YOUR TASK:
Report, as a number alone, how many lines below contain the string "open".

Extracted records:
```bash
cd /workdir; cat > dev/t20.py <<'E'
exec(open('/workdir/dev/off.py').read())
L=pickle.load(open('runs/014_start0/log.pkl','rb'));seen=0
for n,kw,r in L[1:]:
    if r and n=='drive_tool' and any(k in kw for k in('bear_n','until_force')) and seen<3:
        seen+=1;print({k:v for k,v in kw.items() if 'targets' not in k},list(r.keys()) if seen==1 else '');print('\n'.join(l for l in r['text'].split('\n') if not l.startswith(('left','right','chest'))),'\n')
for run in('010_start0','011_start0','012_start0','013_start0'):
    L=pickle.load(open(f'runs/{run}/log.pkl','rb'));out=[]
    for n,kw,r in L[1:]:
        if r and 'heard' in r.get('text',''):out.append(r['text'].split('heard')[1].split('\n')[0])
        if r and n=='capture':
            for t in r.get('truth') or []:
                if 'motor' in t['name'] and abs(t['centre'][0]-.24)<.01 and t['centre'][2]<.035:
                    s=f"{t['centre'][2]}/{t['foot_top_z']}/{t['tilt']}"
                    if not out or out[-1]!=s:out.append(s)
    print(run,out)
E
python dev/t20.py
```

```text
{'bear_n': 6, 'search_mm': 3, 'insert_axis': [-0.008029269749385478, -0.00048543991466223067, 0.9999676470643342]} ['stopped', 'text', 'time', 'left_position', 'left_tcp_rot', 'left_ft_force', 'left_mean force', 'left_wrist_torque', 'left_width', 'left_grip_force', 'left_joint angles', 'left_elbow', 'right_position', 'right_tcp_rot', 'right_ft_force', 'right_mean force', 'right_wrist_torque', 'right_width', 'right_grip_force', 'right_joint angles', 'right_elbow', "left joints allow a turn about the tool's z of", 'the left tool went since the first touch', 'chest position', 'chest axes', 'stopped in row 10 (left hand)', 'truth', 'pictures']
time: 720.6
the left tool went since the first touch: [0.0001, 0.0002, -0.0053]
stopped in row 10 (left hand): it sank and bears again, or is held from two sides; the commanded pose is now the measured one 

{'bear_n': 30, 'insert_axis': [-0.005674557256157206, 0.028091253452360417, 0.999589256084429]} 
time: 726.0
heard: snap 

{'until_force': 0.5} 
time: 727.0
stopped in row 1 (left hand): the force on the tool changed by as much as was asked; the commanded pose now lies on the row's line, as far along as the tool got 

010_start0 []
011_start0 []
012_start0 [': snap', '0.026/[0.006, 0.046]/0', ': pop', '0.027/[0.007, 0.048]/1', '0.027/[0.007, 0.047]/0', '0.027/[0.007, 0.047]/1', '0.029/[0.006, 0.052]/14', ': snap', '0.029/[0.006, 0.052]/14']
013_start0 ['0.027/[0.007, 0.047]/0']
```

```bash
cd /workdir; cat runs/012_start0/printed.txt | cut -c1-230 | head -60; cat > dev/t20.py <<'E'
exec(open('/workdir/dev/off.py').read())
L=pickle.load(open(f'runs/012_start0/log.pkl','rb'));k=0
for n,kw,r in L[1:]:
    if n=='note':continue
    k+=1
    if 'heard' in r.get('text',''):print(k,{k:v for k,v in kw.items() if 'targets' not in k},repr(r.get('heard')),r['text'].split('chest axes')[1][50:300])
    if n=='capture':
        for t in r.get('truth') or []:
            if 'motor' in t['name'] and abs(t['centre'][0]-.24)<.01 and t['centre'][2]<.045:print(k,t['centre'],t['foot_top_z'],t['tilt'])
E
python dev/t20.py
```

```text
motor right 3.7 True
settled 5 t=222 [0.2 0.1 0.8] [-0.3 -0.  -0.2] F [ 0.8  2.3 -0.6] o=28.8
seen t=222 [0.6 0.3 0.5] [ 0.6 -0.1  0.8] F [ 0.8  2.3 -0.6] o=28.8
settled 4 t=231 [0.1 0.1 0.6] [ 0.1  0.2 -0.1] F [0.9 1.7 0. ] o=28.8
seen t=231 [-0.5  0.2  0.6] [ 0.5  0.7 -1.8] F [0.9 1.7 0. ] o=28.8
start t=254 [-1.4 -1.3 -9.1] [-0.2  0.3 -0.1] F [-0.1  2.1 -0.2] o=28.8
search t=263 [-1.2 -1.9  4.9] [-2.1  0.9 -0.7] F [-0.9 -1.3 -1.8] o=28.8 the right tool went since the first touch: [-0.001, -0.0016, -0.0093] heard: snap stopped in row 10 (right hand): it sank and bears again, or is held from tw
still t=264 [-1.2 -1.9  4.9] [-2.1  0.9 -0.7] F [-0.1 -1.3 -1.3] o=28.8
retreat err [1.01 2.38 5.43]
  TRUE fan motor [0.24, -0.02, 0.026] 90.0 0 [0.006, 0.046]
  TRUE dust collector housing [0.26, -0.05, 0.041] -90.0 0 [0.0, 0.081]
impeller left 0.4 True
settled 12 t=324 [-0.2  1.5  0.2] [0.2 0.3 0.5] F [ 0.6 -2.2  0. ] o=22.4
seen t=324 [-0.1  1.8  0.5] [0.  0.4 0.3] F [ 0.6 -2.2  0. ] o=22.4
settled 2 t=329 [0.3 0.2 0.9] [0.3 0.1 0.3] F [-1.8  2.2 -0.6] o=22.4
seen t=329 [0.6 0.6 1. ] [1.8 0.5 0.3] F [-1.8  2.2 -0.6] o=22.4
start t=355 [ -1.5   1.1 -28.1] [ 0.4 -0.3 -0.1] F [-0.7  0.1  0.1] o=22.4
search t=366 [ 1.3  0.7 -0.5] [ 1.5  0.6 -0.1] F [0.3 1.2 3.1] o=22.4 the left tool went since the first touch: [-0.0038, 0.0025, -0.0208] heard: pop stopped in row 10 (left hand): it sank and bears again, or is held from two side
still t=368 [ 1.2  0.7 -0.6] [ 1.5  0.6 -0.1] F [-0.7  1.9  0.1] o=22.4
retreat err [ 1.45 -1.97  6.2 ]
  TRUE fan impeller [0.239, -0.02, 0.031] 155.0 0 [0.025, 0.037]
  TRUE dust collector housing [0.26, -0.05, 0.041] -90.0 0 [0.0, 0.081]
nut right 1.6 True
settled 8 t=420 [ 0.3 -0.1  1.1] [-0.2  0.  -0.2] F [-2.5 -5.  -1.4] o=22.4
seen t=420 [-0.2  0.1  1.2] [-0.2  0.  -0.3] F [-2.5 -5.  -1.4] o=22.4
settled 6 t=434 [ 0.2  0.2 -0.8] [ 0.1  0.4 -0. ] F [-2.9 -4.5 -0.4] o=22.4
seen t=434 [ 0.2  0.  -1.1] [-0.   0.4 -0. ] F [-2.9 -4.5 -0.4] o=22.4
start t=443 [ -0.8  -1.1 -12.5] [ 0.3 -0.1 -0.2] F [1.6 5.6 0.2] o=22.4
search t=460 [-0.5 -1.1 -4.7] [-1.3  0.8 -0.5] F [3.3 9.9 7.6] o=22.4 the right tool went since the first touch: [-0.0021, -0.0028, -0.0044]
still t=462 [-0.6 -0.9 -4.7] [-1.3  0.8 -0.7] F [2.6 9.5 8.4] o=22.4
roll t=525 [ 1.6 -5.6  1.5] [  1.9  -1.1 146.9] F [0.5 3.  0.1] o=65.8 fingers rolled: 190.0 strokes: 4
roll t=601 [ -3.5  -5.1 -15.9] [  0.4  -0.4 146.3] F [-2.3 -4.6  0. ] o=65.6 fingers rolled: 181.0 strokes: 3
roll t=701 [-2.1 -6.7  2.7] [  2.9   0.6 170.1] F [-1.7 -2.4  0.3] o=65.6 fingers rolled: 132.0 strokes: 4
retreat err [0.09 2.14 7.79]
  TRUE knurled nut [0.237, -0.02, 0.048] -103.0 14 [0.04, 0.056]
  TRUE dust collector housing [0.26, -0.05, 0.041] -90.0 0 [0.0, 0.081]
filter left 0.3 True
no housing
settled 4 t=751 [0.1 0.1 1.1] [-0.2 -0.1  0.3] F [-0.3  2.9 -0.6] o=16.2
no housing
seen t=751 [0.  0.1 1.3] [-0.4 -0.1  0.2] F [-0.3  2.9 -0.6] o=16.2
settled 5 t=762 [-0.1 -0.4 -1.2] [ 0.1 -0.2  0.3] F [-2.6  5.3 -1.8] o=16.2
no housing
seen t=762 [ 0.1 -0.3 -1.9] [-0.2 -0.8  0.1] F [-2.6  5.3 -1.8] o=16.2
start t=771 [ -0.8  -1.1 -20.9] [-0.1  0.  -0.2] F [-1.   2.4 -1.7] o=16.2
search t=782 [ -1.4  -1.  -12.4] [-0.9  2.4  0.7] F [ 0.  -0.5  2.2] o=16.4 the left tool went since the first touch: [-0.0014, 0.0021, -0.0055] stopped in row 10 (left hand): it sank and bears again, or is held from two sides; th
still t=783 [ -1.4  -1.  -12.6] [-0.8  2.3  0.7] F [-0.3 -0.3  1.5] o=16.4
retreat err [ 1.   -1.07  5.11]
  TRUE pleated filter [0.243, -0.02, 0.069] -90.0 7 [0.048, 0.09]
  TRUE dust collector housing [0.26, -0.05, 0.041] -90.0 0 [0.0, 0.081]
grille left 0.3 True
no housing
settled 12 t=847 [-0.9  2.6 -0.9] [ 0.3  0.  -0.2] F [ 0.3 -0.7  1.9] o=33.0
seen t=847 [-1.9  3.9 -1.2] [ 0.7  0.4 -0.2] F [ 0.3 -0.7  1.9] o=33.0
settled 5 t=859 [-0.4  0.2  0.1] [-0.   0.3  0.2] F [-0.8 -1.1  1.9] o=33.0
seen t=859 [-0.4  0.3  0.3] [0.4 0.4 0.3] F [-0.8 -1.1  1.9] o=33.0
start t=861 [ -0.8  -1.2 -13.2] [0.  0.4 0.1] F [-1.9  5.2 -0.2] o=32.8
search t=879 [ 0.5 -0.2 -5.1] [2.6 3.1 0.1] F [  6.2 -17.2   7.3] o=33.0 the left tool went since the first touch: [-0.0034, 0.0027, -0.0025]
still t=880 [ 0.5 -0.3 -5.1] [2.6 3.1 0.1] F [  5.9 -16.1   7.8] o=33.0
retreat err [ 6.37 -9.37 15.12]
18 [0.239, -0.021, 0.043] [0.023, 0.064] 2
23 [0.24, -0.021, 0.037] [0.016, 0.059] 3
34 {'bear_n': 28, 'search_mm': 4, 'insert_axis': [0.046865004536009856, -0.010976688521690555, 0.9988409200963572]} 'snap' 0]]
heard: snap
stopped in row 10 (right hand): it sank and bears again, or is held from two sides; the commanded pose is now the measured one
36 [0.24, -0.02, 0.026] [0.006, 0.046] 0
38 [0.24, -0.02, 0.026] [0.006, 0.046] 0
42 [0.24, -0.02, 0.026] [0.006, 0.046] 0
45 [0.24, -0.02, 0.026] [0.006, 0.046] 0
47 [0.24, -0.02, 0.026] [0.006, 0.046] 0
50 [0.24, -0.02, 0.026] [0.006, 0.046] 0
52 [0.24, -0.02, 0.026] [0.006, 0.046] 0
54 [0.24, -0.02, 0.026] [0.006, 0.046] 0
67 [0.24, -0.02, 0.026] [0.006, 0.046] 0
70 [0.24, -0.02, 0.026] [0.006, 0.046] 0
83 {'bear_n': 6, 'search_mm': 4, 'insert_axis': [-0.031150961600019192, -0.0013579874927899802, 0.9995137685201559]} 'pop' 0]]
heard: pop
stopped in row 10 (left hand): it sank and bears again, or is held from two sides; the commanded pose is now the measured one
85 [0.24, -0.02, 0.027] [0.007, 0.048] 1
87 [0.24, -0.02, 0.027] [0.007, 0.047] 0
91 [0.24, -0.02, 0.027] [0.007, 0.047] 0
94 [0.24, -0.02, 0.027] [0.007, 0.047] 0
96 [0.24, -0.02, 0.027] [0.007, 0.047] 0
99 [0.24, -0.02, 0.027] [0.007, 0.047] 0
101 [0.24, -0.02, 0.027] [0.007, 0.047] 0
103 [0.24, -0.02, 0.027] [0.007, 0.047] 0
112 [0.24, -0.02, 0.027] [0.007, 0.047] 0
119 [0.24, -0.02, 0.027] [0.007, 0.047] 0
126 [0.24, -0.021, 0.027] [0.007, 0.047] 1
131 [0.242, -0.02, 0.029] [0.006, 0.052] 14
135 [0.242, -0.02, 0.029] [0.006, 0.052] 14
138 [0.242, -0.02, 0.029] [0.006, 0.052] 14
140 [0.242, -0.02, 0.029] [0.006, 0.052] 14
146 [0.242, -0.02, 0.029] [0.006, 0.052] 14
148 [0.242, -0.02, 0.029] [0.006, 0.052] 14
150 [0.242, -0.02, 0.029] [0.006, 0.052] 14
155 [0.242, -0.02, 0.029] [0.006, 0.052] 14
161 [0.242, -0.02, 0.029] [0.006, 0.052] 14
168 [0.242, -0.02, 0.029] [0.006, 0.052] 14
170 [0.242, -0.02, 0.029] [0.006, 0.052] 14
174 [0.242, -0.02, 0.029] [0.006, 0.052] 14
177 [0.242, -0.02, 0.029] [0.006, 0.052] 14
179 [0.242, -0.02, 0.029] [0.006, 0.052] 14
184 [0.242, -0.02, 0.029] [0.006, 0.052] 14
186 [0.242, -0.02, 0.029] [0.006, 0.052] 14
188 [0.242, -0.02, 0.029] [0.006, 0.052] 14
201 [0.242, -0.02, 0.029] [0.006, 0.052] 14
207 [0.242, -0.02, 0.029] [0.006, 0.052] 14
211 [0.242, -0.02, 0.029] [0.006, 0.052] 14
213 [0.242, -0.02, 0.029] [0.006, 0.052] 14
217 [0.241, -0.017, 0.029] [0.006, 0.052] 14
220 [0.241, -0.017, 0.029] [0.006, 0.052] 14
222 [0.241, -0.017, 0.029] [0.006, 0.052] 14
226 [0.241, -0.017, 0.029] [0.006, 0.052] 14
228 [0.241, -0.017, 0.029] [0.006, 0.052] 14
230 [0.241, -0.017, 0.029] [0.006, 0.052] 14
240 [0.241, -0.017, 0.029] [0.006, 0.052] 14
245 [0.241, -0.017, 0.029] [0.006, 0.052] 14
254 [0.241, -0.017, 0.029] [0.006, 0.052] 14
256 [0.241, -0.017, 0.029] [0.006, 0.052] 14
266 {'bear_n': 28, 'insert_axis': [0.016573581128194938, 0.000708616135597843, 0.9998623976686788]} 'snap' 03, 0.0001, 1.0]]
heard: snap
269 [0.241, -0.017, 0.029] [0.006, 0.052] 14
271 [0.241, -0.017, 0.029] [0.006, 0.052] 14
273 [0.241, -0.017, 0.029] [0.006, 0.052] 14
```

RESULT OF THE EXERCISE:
5